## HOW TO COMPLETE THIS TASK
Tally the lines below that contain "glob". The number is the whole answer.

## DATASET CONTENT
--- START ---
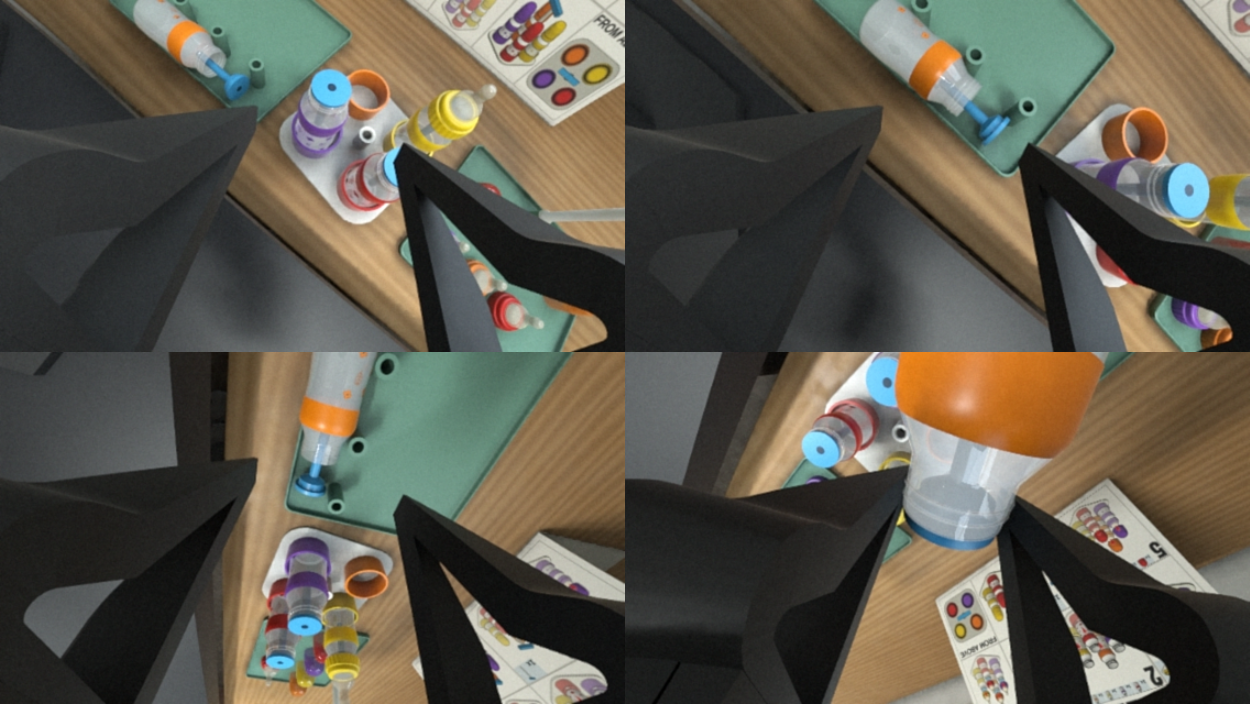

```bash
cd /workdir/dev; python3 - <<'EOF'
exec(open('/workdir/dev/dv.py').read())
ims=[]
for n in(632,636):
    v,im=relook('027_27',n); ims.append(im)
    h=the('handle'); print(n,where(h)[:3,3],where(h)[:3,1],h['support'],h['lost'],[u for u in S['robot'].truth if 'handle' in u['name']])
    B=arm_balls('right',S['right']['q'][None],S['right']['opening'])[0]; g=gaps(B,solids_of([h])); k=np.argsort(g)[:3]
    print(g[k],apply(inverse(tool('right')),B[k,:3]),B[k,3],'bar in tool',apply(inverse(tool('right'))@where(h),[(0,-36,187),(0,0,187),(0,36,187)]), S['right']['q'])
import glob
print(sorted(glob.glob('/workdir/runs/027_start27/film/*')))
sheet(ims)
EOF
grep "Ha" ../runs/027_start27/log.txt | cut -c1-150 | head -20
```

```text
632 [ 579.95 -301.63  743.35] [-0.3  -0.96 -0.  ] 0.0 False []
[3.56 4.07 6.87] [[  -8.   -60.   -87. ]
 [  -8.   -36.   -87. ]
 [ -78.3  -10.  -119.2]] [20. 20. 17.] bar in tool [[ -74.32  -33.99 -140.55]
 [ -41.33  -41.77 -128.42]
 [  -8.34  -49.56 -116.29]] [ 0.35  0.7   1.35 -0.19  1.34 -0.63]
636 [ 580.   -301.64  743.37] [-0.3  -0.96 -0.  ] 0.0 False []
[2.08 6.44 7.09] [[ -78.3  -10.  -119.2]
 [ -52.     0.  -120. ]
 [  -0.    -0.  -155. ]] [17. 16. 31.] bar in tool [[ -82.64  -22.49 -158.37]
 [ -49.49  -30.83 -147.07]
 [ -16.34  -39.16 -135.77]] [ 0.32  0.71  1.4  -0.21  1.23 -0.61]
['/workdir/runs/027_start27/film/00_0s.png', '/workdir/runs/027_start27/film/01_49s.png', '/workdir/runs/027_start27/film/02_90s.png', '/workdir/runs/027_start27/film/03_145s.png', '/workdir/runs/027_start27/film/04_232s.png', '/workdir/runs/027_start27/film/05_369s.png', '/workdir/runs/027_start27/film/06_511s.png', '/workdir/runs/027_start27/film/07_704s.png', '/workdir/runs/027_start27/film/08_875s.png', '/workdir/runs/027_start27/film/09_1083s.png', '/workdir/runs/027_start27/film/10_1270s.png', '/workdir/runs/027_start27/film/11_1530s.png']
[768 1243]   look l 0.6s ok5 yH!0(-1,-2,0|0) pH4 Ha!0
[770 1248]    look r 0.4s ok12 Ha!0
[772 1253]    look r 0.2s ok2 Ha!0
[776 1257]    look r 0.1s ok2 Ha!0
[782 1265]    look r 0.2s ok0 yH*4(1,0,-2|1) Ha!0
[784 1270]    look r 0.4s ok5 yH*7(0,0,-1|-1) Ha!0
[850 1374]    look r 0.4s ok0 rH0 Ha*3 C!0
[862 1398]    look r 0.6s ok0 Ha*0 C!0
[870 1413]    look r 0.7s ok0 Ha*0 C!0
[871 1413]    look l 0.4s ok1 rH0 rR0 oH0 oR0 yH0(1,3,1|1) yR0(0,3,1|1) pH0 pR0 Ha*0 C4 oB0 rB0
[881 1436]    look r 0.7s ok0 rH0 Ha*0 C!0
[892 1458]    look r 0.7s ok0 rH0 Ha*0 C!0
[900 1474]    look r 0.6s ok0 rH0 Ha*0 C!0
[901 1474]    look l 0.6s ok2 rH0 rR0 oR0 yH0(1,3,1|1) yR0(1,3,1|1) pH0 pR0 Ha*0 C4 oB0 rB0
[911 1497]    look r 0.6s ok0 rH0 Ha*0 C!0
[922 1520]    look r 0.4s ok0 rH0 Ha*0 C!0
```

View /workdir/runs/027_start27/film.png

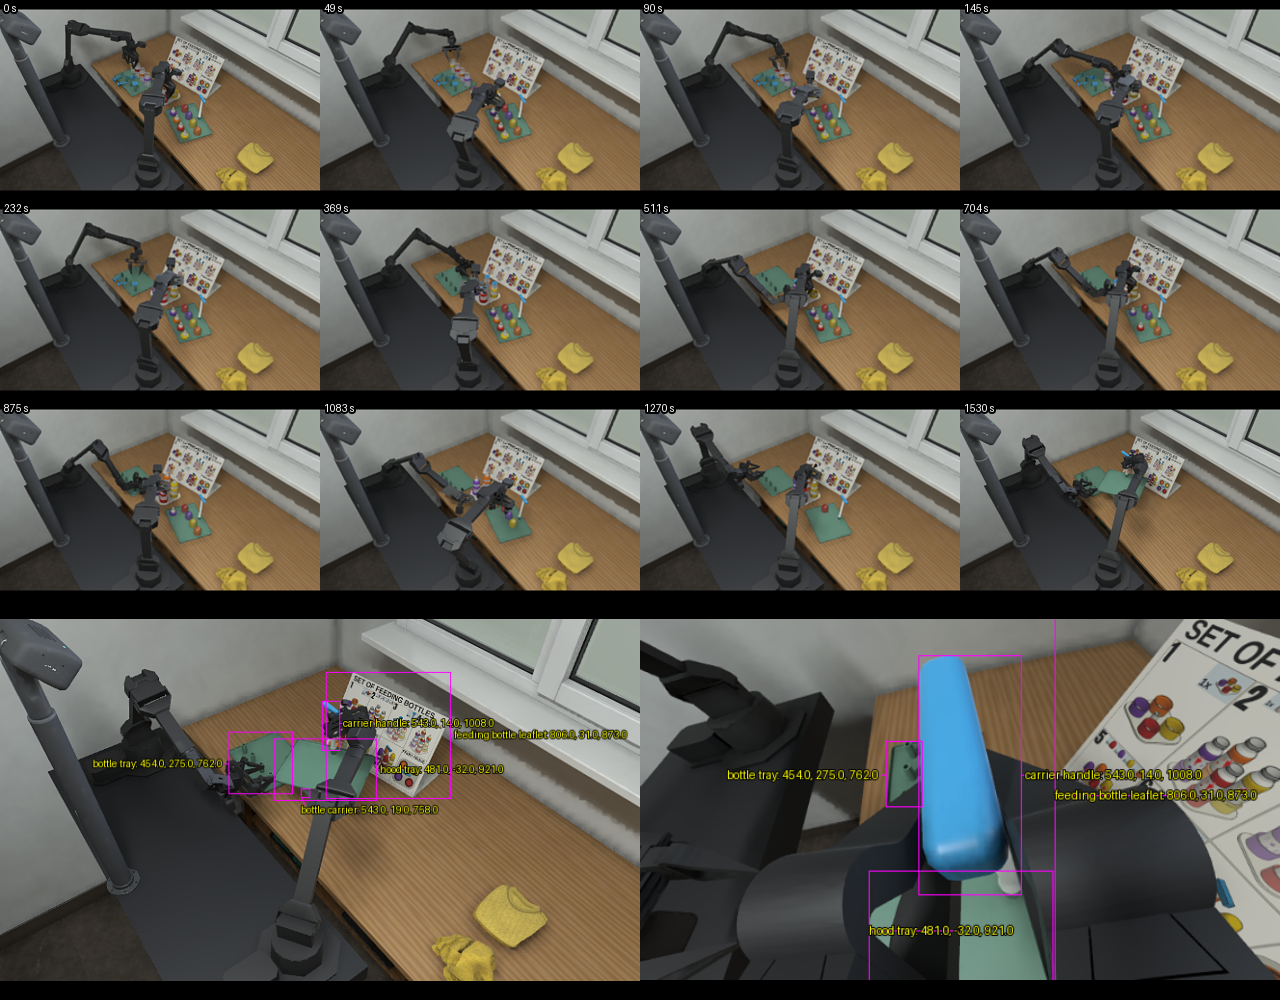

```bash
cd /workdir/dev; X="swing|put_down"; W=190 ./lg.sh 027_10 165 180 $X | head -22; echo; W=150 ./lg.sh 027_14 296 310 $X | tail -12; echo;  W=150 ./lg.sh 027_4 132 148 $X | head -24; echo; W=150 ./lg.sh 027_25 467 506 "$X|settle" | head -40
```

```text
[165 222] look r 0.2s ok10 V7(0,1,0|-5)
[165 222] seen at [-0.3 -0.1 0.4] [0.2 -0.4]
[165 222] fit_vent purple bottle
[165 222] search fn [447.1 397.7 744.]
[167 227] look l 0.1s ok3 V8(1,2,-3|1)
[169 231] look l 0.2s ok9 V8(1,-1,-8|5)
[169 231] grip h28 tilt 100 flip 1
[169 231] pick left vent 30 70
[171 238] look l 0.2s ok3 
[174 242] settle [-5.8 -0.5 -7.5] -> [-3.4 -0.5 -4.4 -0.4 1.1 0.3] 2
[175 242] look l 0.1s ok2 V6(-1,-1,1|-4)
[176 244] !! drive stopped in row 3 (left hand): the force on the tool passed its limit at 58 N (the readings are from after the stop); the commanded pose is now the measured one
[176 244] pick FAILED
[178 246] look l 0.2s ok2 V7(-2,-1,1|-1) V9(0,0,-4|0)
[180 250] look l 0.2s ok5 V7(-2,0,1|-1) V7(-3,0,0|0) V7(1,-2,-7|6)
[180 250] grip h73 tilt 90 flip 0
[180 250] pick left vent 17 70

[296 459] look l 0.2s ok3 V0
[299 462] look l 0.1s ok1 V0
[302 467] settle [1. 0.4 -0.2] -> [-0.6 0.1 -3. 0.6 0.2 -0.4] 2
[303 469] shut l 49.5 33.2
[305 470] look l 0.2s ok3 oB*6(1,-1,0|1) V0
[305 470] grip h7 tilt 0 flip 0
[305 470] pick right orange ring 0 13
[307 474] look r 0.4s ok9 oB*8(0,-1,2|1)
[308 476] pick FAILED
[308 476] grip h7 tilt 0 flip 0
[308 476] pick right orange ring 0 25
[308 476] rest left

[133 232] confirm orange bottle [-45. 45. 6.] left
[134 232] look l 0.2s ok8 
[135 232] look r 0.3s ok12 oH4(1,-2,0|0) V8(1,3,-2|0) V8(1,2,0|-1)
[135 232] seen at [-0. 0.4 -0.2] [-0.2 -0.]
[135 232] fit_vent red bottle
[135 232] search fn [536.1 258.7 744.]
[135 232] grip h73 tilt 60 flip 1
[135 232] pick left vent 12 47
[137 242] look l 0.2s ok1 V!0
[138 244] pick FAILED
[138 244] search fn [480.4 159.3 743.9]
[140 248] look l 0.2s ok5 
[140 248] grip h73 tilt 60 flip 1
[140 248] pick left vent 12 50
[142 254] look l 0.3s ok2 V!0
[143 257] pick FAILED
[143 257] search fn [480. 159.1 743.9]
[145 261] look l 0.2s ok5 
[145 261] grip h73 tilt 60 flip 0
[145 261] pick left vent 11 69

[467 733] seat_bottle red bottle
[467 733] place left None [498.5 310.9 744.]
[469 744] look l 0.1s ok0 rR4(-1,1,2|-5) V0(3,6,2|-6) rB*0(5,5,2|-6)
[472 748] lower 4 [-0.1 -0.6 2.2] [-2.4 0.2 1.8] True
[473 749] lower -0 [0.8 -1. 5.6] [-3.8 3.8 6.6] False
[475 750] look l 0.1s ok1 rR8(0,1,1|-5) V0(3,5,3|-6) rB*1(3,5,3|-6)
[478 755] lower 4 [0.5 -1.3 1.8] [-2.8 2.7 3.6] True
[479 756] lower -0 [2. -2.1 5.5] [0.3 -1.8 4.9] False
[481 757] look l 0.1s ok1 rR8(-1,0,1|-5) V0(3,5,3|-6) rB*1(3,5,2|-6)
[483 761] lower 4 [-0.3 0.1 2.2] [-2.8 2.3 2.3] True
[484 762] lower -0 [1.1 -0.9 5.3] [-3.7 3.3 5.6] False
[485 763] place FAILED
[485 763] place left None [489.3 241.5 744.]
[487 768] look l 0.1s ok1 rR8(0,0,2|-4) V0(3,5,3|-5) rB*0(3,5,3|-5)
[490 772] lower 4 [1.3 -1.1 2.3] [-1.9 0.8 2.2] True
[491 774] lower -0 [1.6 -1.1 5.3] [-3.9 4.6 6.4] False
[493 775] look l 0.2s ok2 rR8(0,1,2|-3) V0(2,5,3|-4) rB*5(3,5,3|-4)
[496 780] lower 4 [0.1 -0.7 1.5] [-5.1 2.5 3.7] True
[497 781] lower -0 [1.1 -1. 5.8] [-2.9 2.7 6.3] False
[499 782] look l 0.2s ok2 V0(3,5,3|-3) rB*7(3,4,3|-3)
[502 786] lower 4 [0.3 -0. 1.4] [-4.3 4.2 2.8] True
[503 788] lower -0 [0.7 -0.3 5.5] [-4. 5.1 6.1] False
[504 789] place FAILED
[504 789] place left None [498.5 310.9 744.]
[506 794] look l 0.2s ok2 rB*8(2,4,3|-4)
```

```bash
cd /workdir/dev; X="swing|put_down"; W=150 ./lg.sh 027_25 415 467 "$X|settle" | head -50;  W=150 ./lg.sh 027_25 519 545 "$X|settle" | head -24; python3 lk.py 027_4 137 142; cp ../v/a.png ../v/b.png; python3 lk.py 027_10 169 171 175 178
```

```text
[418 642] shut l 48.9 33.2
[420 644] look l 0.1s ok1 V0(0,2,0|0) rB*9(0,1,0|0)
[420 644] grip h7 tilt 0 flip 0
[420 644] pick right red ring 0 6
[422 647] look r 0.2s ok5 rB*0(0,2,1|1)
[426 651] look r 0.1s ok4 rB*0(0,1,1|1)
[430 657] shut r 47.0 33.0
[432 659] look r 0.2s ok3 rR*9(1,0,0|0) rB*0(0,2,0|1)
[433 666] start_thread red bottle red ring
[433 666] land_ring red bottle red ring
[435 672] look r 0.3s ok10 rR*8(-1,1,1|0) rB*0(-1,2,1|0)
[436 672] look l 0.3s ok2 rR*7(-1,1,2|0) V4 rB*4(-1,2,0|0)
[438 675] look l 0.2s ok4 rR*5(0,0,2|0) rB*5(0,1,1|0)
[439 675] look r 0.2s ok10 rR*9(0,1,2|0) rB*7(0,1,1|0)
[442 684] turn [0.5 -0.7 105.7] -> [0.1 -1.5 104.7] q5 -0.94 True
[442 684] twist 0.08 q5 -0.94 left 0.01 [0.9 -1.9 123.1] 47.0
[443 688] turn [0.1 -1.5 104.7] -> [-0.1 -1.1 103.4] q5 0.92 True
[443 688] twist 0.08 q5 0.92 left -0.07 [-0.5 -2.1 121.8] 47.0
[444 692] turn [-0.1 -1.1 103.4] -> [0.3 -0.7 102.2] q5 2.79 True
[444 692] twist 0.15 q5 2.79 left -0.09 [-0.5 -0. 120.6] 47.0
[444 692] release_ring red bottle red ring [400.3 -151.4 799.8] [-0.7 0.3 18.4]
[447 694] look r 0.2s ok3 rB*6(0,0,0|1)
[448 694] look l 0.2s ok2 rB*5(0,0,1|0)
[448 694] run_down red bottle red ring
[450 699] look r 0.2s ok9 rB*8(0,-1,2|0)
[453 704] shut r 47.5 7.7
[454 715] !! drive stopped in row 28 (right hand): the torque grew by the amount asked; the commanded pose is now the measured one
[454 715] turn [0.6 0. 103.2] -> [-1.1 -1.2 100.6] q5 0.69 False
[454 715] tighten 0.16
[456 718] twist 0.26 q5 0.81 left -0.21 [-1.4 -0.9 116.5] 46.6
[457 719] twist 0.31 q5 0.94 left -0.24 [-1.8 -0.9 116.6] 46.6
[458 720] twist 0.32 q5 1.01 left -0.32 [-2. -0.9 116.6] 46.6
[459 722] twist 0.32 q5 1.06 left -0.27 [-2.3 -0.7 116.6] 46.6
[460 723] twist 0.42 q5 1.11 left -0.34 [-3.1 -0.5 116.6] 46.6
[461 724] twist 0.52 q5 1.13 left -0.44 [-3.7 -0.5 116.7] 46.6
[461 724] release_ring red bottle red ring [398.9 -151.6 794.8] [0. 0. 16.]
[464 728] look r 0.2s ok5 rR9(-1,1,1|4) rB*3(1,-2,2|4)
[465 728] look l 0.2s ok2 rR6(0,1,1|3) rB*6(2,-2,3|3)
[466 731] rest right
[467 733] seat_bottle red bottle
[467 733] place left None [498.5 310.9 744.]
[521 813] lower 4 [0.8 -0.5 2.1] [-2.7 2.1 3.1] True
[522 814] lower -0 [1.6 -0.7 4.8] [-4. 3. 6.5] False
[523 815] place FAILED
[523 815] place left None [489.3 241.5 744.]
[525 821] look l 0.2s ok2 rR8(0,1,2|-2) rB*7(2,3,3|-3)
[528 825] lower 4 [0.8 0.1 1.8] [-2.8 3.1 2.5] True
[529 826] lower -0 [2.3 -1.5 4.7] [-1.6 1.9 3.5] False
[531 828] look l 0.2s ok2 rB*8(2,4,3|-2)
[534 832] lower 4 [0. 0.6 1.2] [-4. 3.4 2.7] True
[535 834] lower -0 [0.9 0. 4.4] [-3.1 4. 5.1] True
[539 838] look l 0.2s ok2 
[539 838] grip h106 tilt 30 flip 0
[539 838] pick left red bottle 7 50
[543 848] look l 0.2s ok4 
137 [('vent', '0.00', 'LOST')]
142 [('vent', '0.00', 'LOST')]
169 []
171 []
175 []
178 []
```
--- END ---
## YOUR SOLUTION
2